July 18, 2006

I'd Love To, But....

After dishing out one insanely stupefying pick-up line after another for two continuous blog entries, I fear I may have discouraged some singletons from boldly venturing into the town’s most happening joints and partying on their own in trepidation of being bamboozled by overconfident strangers armed with sickeningly glib tongues. Bachelorettes, it’s time to stop the fretting! This one is for you.

Below are sassy comebacks you can use to effectively ward off unwelcome advances from the opposite sex. Commit them to memory so that you will not be caught dead in a speechless state of bewilderment the next time you are thrown a staggeringly cheesy pick-up line.

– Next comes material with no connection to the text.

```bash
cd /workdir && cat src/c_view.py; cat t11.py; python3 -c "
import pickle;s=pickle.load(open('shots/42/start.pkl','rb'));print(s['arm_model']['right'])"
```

When someone icky comes on to you, simply answer:


continue by choosing from the various options listed:

1. I have to floss my cat.
2. The man on television told me to stay tuned.
3. I have some real hard words to look up in the dictionary.
4. I’m staying home to work on my cottage cheese sculpture.
5. I have to go to the post office to see if I’m still wanted.
6. I’m attending the opening of my garage door.
7. I don’t want to leave my comfort zone.
8. I’m teaching my ferret to yodel.
9. I have to fulfill my potential.
10. My subconscious says no.
11. I made an appointment with a cuticle specialist.
12. I’m having all my plants neutered.
13. I never go out on days that end in “Y”.
14. I have too much guilt.
15. I promised to help a friend fold road maps.
16. I have to check the freshness dates on my dairy products.
17. I feel a song coming on.
18. I’m trying to be less popular.
19. You know how we psychos are.
20. I have to study for a blood test.
21. I’m observing National Apathy Week.
22. I have to fluff my shower cap.
23. My plot to take over the world is thickening.
24. I’m trying to see how long I can go without saying yes.
25. I’m having my baby shoes bronzed.
26. There’s a disturbance in the force.
27. I’m going to count the bristles in my toothbrush.
28. I have to jog my memory.
29. My palm reader advised against it.
30. I prefer to remain an enigma.

BwaHaHaHa! Now go forth and have fun with it!!!